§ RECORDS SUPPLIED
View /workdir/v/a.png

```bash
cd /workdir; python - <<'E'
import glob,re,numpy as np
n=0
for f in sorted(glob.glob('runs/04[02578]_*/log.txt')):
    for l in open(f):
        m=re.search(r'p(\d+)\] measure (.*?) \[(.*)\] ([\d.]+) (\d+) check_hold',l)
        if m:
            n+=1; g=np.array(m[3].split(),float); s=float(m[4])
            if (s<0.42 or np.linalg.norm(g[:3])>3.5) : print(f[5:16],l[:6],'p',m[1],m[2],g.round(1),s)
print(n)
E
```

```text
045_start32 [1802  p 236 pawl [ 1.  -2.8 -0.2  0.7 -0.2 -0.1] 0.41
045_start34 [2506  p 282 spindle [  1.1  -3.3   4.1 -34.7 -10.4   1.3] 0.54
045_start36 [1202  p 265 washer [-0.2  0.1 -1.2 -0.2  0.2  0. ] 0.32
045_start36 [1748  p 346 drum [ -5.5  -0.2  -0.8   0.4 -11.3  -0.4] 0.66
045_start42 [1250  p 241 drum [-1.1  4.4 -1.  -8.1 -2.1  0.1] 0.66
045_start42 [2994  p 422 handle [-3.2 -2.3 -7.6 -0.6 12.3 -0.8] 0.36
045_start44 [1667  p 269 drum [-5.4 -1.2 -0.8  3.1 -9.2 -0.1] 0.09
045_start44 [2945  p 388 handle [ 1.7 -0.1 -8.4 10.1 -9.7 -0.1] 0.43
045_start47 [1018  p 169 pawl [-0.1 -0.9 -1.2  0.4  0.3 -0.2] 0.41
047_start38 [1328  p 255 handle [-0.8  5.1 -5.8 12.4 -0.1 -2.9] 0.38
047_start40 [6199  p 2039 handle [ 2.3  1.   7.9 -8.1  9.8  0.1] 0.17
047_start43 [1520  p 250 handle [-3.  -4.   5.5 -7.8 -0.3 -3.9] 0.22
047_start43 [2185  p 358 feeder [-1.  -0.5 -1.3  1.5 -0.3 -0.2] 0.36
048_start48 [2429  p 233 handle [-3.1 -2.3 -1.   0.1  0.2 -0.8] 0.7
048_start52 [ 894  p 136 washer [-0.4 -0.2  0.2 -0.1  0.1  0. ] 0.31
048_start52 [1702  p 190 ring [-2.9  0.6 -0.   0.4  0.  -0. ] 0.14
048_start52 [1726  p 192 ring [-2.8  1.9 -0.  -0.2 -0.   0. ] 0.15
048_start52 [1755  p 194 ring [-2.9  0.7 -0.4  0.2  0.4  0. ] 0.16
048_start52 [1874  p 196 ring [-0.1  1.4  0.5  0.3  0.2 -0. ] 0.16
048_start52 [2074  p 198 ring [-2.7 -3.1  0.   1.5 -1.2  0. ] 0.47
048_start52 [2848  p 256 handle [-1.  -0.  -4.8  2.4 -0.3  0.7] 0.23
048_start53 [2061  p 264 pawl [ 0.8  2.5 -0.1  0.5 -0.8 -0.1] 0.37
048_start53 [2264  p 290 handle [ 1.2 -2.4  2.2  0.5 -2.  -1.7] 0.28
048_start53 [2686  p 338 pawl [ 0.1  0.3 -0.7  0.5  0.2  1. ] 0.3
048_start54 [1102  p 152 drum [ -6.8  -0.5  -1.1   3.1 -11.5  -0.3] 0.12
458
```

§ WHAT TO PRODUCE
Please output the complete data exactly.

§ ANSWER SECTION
View /workdir/v/a.png

```bash
cd /workdir; python - <<'E'
import glob,re,numpy as np
n=0
for f in sorted(glob.glob('runs/04[02578]_*/log.txt')):
    for l in open(f):
        m=re.search(r'p(\d+)\] measure (.*?) \[(.*)\] ([\d.]+) (\d+) check_hold',l)
        if m:
            n+=1; g=np.array(m[3].split(),float); s=float(m[4])
            if (s<0.42 or np.linalg.norm(g[:3])>3.5) : print(f[5:16],l[:6],'p',m[1],m[2],g.round(1),s)
print(n)
E
```

```text
045_start32 [1802  p 236 pawl [ 1.  -2.8 -0.2  0.7 -0.2 -0.1] 0.41
045_start34 [2506  p 282 spindle [  1.1  -3.3   4.1 -34.7 -10.4   1.3] 0.54
045_start36 [1202  p 265 washer [-0.2  0.1 -1.2 -0.2  0.2  0. ] 0.32
045_start36 [1748  p 346 drum [ -5.5  -0.2  -0.8   0.4 -11.3  -0.4] 0.66
045_start42 [1250  p 241 drum [-1.1  4.4 -1.  -8.1 -2.1  0.1] 0.66
045_start42 [2994  p 422 handle [-3.2 -2.3 -7.6 -0.6 12.3 -0.8] 0.36
045_start44 [1667  p 269 drum [-5.4 -1.2 -0.8  3.1 -9.2 -0.1] 0.09
045_start44 [2945  p 388 handle [ 1.7 -0.1 -8.4 10.1 -9.7 -0.1] 0.43
045_start47 [1018  p 169 pawl [-0.1 -0.9 -1.2  0.4  0.3 -0.2] 0.41
047_start38 [1328  p 255 handle [-0.8  5.1 -5.8 12.4 -0.1 -2.9] 0.38
047_start40 [6199  p 2039 handle [ 2.3  1.   7.9 -8.1  9.8  0.1] 0.17
047_start43 [1520  p 250 handle [-3.  -4.   5.5 -7.8 -0.3 -3.9] 0.22
047_start43 [2185  p 358 feeder [-1.  -0.5 -1.3  1.5 -0.3 -0.2] 0.36
048_start48 [2429  p 233 handle [-3.1 -2.3 -1.   0.1  0.2 -0.8] 0.7
048_start52 [ 894  p 136 washer [-0.4 -0.2  0.2 -0.1  0.1  0. ] 0.31
048_start52 [1702  p 190 ring [-2.9  0.6 -0.   0.4  0.  -0. ] 0.14
048_start52 [1726  p 192 ring [-2.8  1.9 -0.  -0.2 -0.   0. ] 0.15
048_start52 [1755  p 194 ring [-2.9  0.7 -0.4  0.2  0.4  0. ] 0.16
048_start52 [1874  p 196 ring [-0.1  1.4  0.5  0.3  0.2 -0. ] 0.16
048_start52 [2074  p 198 ring [-2.7 -3.1  0.   1.5 -1.2  0. ] 0.47
048_start52 [2848  p 256 handle [-1.  -0.  -4.8  2.4 -0.3  0.7] 0.23
048_start53 [2061  p 264 pawl [ 0.8  2.5 -0.1  0.5 -0.8 -0.1] 0.37
048_start53 [2264  p 290 handle [ 1.2 -2.4  2.2  0.5 -2.  -1.7] 0.28
048_start53 [2686  p 338 pawl [ 0.1  0.3 -0.7  0.5  0.2  1. ] 0.3
048_start54 [1102  p 152 drum [ -6.8  -0.5  -1.1   3.1 -11.5  -0.3] 0.12
458
```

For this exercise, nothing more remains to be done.